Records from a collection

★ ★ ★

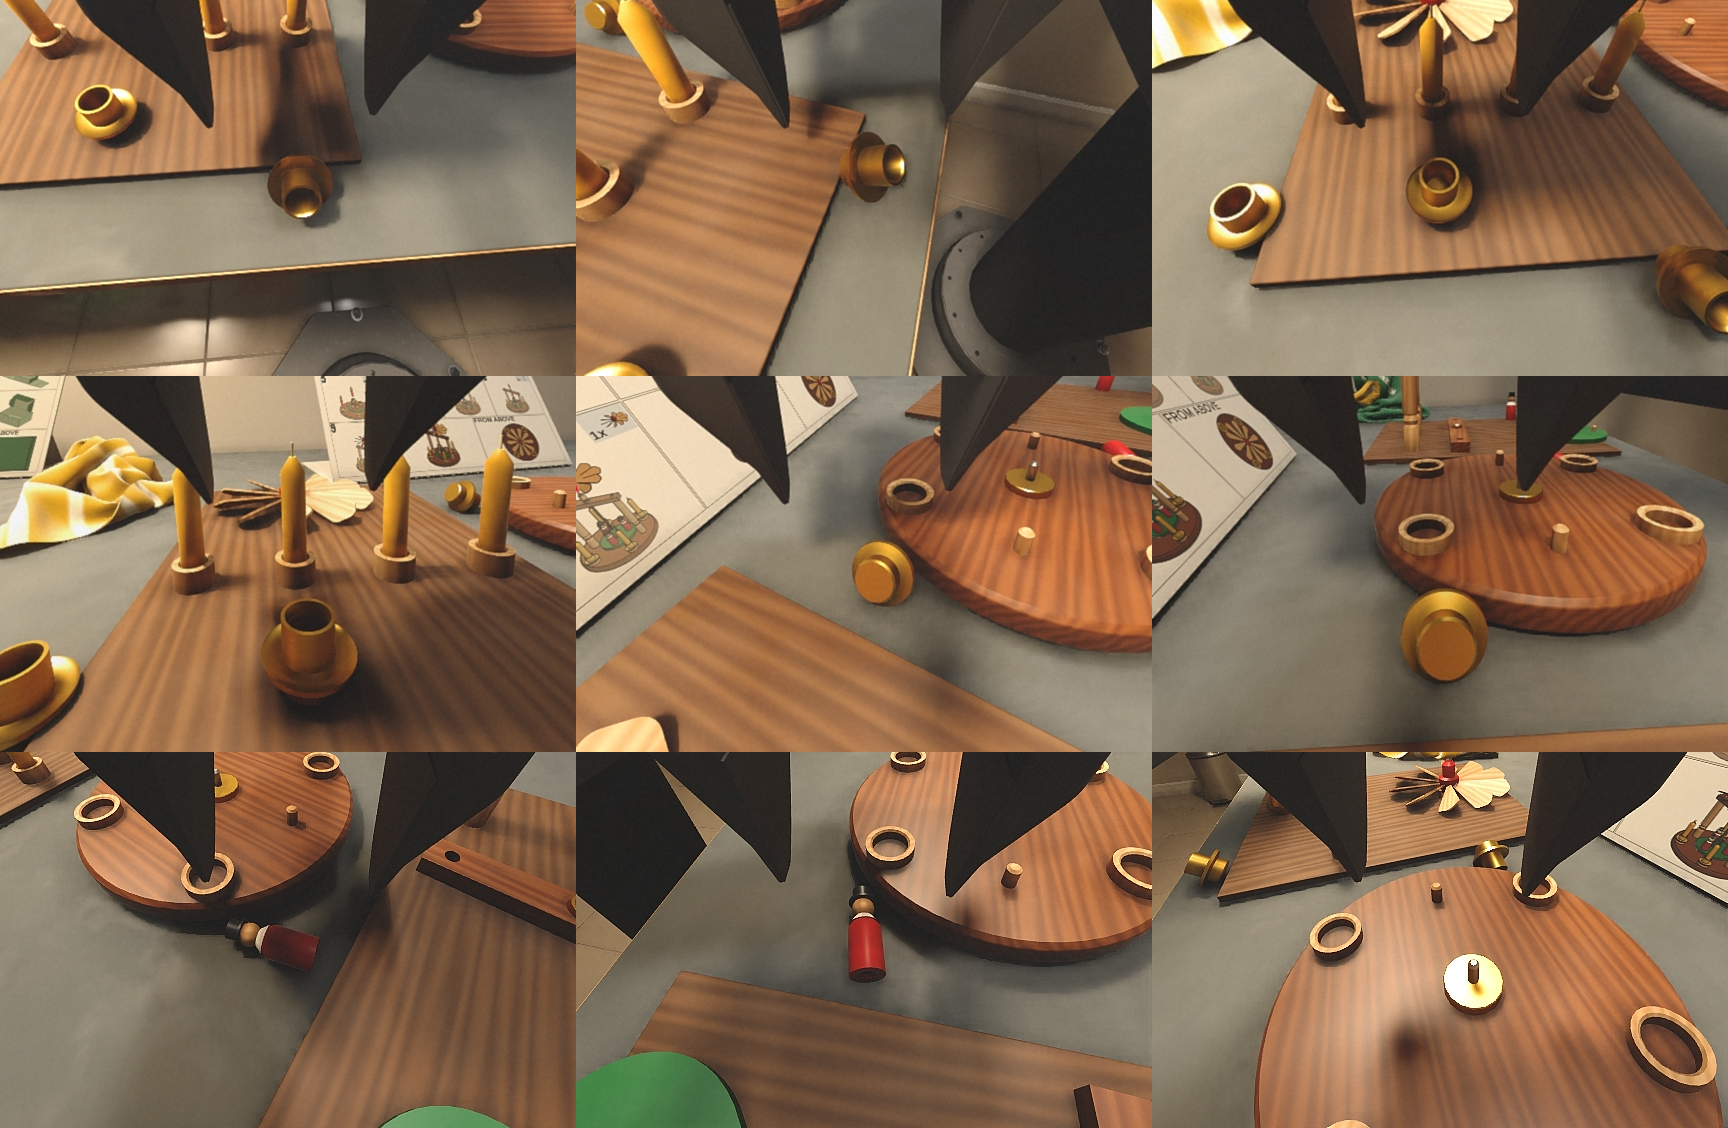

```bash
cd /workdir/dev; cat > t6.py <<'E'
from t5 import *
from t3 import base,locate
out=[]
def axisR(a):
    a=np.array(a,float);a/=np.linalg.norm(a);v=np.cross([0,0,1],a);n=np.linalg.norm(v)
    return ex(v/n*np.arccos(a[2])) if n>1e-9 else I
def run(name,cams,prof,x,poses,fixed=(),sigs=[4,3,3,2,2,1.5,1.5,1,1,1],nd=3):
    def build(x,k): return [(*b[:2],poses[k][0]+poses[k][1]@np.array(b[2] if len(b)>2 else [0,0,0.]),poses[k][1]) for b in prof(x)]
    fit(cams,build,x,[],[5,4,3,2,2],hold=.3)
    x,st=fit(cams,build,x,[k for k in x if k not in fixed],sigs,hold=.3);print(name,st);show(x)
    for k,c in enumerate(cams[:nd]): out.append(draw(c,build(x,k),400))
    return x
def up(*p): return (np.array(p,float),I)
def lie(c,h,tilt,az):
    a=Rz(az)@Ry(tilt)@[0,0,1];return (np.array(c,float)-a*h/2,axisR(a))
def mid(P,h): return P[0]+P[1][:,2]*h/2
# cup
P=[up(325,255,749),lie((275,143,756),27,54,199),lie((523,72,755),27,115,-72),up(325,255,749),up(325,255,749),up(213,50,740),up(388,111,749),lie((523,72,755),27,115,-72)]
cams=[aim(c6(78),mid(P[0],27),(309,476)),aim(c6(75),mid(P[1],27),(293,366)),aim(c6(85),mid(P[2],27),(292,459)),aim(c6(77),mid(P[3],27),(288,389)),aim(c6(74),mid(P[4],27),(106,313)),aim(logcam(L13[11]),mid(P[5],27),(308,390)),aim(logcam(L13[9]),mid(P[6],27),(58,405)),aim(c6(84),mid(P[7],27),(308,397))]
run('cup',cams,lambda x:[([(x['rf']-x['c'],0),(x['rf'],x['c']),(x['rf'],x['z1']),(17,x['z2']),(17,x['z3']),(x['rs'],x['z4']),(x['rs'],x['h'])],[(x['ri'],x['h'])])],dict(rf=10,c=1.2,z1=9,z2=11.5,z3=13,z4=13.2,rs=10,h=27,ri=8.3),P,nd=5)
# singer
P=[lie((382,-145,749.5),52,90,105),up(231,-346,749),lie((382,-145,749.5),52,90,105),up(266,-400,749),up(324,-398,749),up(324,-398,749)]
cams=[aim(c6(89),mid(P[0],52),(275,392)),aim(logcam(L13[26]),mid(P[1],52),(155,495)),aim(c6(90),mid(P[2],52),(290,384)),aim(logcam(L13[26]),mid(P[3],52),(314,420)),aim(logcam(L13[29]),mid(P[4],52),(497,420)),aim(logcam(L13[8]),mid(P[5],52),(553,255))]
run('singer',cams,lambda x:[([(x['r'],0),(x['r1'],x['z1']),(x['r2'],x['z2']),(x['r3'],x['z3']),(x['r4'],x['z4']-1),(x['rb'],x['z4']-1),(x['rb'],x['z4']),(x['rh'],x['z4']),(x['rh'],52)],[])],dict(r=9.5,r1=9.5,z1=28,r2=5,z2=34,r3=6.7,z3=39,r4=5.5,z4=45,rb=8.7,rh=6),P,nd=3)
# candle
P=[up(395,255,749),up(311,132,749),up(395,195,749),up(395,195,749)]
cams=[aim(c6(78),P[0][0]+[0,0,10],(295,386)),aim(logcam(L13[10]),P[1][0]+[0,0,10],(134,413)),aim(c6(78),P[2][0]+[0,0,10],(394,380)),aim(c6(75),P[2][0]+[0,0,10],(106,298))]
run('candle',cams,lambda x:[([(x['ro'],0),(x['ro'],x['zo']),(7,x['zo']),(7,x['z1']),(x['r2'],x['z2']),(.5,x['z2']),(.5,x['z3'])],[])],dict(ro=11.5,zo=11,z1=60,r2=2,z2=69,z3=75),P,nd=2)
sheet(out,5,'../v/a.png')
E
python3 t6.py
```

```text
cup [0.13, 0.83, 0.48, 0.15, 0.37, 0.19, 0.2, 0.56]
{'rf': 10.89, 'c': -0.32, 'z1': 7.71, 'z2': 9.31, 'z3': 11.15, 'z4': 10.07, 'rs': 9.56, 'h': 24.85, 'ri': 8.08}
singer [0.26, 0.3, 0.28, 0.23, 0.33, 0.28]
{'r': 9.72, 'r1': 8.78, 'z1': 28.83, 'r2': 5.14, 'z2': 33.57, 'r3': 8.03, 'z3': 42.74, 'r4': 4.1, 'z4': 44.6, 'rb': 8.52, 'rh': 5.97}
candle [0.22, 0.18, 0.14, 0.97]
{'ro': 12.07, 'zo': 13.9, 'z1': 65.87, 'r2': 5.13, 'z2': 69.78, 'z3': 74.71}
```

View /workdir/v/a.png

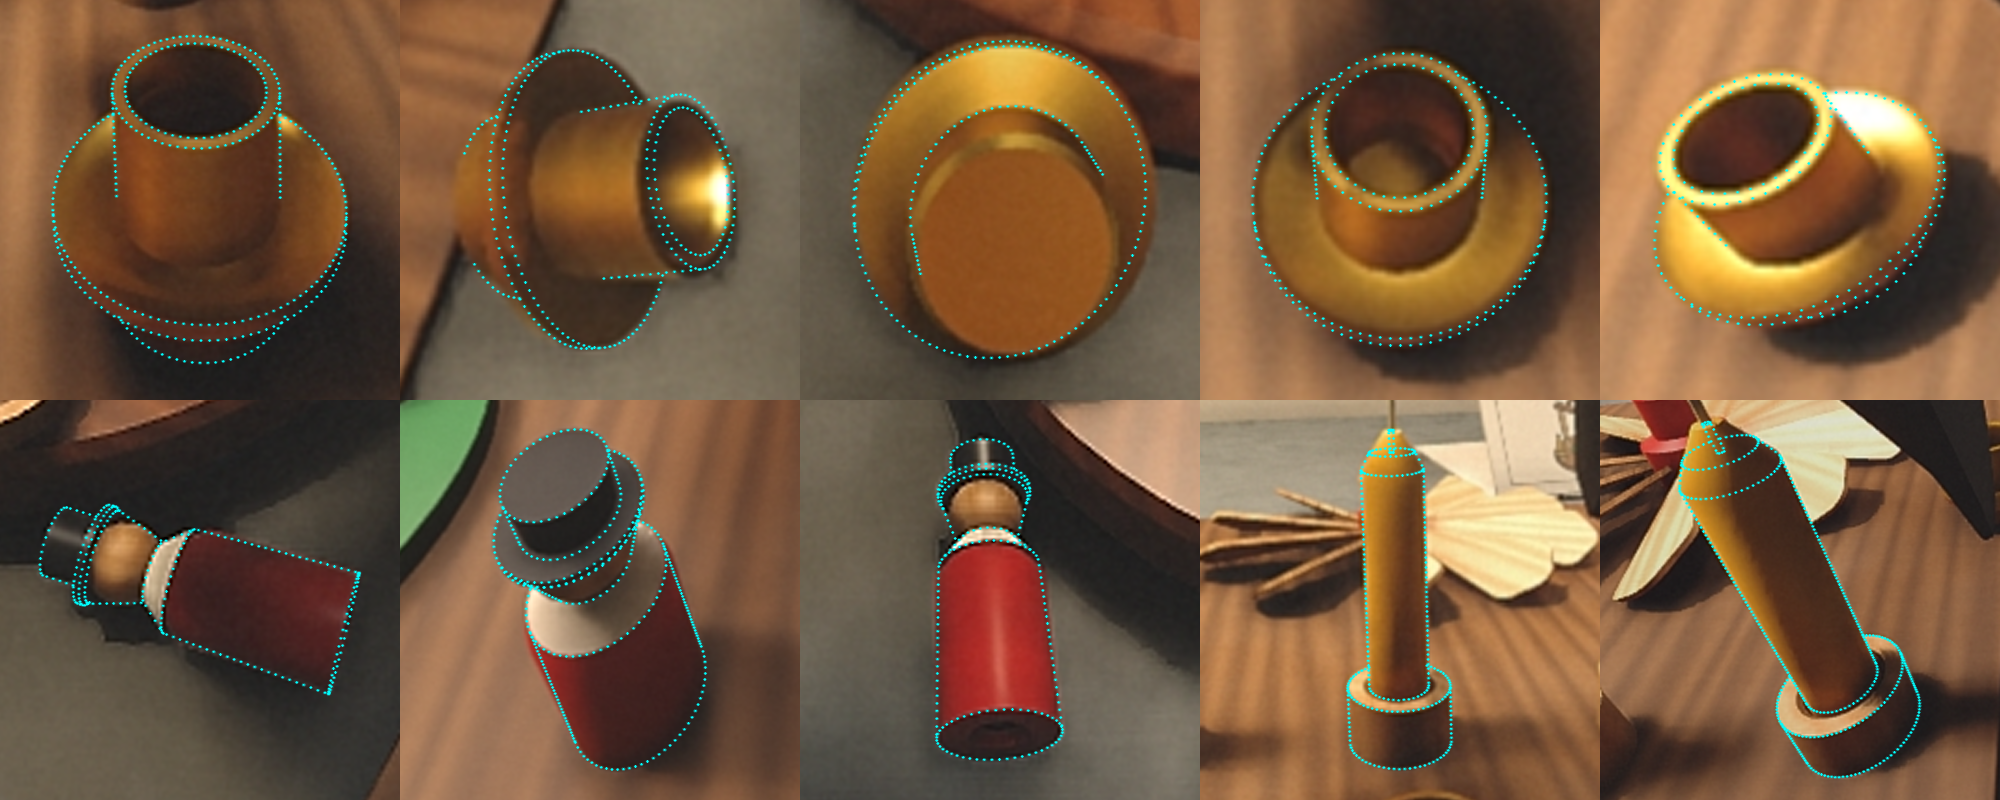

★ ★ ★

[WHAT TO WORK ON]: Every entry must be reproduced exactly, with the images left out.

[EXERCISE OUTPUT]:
```bash
cd /workdir/dev; cat > t6.py <<'E'
from t5 import *
from t3 import base,locate
out=[]
def axisR(a):
    a=np.array(a,float);a/=np.linalg.norm(a);v=np.cross([0,0,1],a);n=np.linalg.norm(v)
    return ex(v/n*np.arccos(a[2])) if n>1e-9 else I
def run(name,cams,prof,x,poses,fixed=(),sigs=[4,3,3,2,2,1.5,1.5,1,1,1],nd=3):
    def build(x,k): return [(*b[:2],poses[k][0]+poses[k][1]@np.array(b[2] if len(b)>2 else [0,0,0.]),poses[k][1]) for b in prof(x)]
    fit(cams,build,x,[],[5,4,3,2,2],hold=.3)
    x,st=fit(cams,build,x,[k for k in x if k not in fixed],sigs,hold=.3);print(name,st);show(x)
    for k,c in enumerate(cams[:nd]): out.append(draw(c,build(x,k),400))
    return x
def up(*p): return (np.array(p,float),I)
def lie(c,h,tilt,az):
    a=Rz(az)@Ry(tilt)@[0,0,1];return (np.array(c,float)-a*h/2,axisR(a))
def mid(P,h): return P[0]+P[1][:,2]*h/2
# cup
P=[up(325,255,749),lie((275,143,756),27,54,199),lie((523,72,755),27,115,-72),up(325,255,749),up(325,255,749),up(213,50,740),up(388,111,749),lie((523,72,755),27,115,-72)]
cams=[aim(c6(78),mid(P[0],27),(309,476)),aim(c6(75),mid(P[1],27),(293,366)),aim(c6(85),mid(P[2],27),(292,459)),aim(c6(77),mid(P[3],27),(288,389)),aim(c6(74),mid(P[4],27),(106,313)),aim(logcam(L13[11]),mid(P[5],27),(308,390)),aim(logcam(L13[9]),mid(P[6],27),(58,405)),aim(c6(84),mid(P[7],27),(308,397))]
run('cup',cams,lambda x:[([(x['rf']-x['c'],0),(x['rf'],x['c']),(x['rf'],x['z1']),(17,x['z2']),(17,x['z3']),(x['rs'],x['z4']),(x['rs'],x['h'])],[(x['ri'],x['h'])])],dict(rf=10,c=1.2,z1=9,z2=11.5,z3=13,z4=13.2,rs=10,h=27,ri=8.3),P,nd=5)
# singer
P=[lie((382,-145,749.5),52,90,105),up(231,-346,749),lie((382,-145,749.5),52,90,105),up(266,-400,749),up(324,-398,749),up(324,-398,749)]
cams=[aim(c6(89),mid(P[0],52),(275,392)),aim(logcam(L13[26]),mid(P[1],52),(155,495)),aim(c6(90),mid(P[2],52),(290,384)),aim(logcam(L13[26]),mid(P[3],52),(314,420)),aim(logcam(L13[29]),mid(P[4],52),(497,420)),aim(logcam(L13[8]),mid(P[5],52),(553,255))]
run('singer',cams,lambda x:[([(x['r'],0),(x['r1'],x['z1']),(x['r2'],x['z2']),(x['r3'],x['z3']),(x['r4'],x['z4']-1),(x['rb'],x['z4']-1),(x['rb'],x['z4']),(x['rh'],x['z4']),(x['rh'],52)],[])],dict(r=9.5,r1=9.5,z1=28,r2=5,z2=34,r3=6.7,z3=39,r4=5.5,z4=45,rb=8.7,rh=6),P,nd=3)
# candle
P=[up(395,255,749),up(311,132,749),up(395,195,749),up(395,195,749)]
cams=[aim(c6(78),P[0][0]+[0,0,10],(295,386)),aim(logcam(L13[10]),P[1][0]+[0,0,10],(134,413)),aim(c6(78),P[2][0]+[0,0,10],(394,380)),aim(c6(75),P[2][0]+[0,0,10],(106,298))]
run('candle',cams,lambda x:[([(x['ro'],0),(x['ro'],x['zo']),(7,x['zo']),(7,x['z1']),(x['r2'],x['z2']),(.5,x['z2']),(.5,x['z3'])],[])],dict(ro=11.5,zo=11,z1=60,r2=2,z2=69,z3=75),P,nd=2)
sheet(out,5,'../v/a.png')
E
python3 t6.py
```

```text
cup [0.13, 0.83, 0.48, 0.15, 0.37, 0.19, 0.2, 0.56]
{'rf': 10.89, 'c': -0.32, 'z1': 7.71, 'z2': 9.31, 'z3': 11.15, 'z4': 10.07, 'rs': 9.56, 'h': 24.85, 'ri': 8.08}
singer [0.26, 0.3, 0.28, 0.23, 0.33, 0.28]
{'r': 9.72, 'r1': 8.78, 'z1': 28.83, 'r2': 5.14, 'z2': 33.57, 'r3': 8.03, 'z3': 42.74, 'r4': 4.1, 'z4': 44.6, 'rb': 8.52, 'rh': 5.97}
candle [0.22, 0.18, 0.14, 0.97]
{'ro': 12.07, 'zo': 13.9, 'z1': 65.87, 'r2': 5.13, 'z2': 69.78, 'z3': 74.71}
```

View /workdir/v/a.png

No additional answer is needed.